Moloch's drummer, Philip Durham, is also a skilled singer, though of a very different order. He shouts and screams the blues; he closed friday night's show with a blues be wrote, spotlighting his voice and drumming in a long, dramatic coda. People were still on their feet applauding when the stage lights went down. 

Friday night's concert, except for Furry Lewis' absence, may have been the best at any of the Memphis blues shows. The participants went home to bed, singly and in groups, and arrived early the next day for the NET concert. 

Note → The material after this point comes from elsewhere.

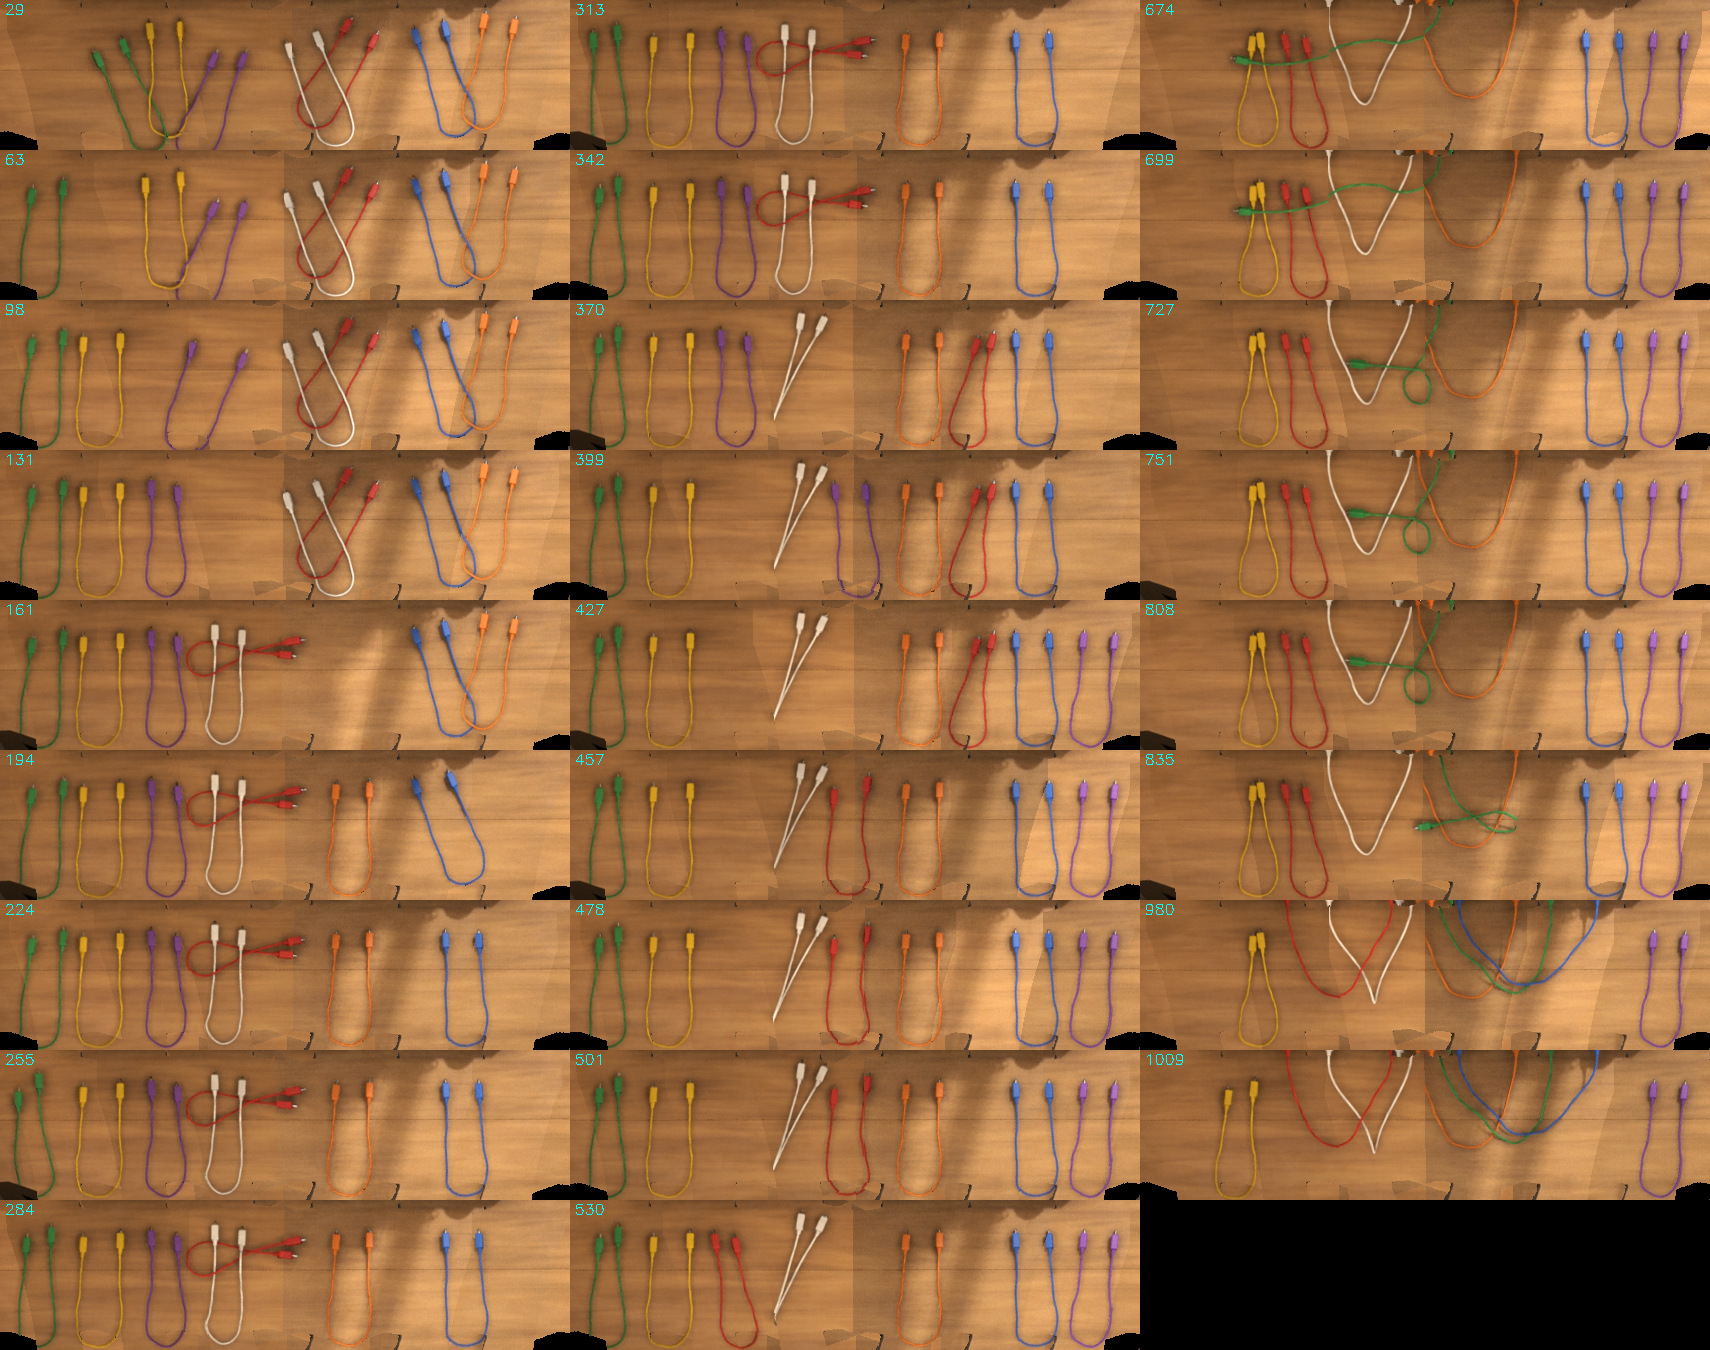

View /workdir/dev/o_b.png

They might as well have slept late. The show started one and one-half hours late (more technical difficulties), and the first three acts, Rufus Thomas, the Bar-Kays, and a white club-blues singer named Brenda Patterson, had to repeat their performances because the cameras weren't working the first time. This was particularly difficult for the Bar-Kays, whose act, with its jumping, shouting, stomping, and hard-down funky playing, leaves them hardly enough energy to stagger off to the stage. 

The show's other acts included all the ones from the previous evening except Lum Guffin, who disappeared, and Rev. Wilkins, who, when presented with a contract by the NET men (still in their golfing outfits), took one look at them, knew that they were not sanctified, and refused to sign. There were also three or four acts from the long list contacted by the Blues Society. John Fahey, a music MA from the University of California and a longtime friend of Barth, was introduced as "a young man who had made the blues into a semi-classical form." His playing proved it. His performance had all the emotional fire of a children's concert by Arthur Fiedler and the Boston Pops. Fahey has made some good guitar-picking records on the Takoma label, but on stage he sounded twice as old and feeble as Nathan Beauregard. 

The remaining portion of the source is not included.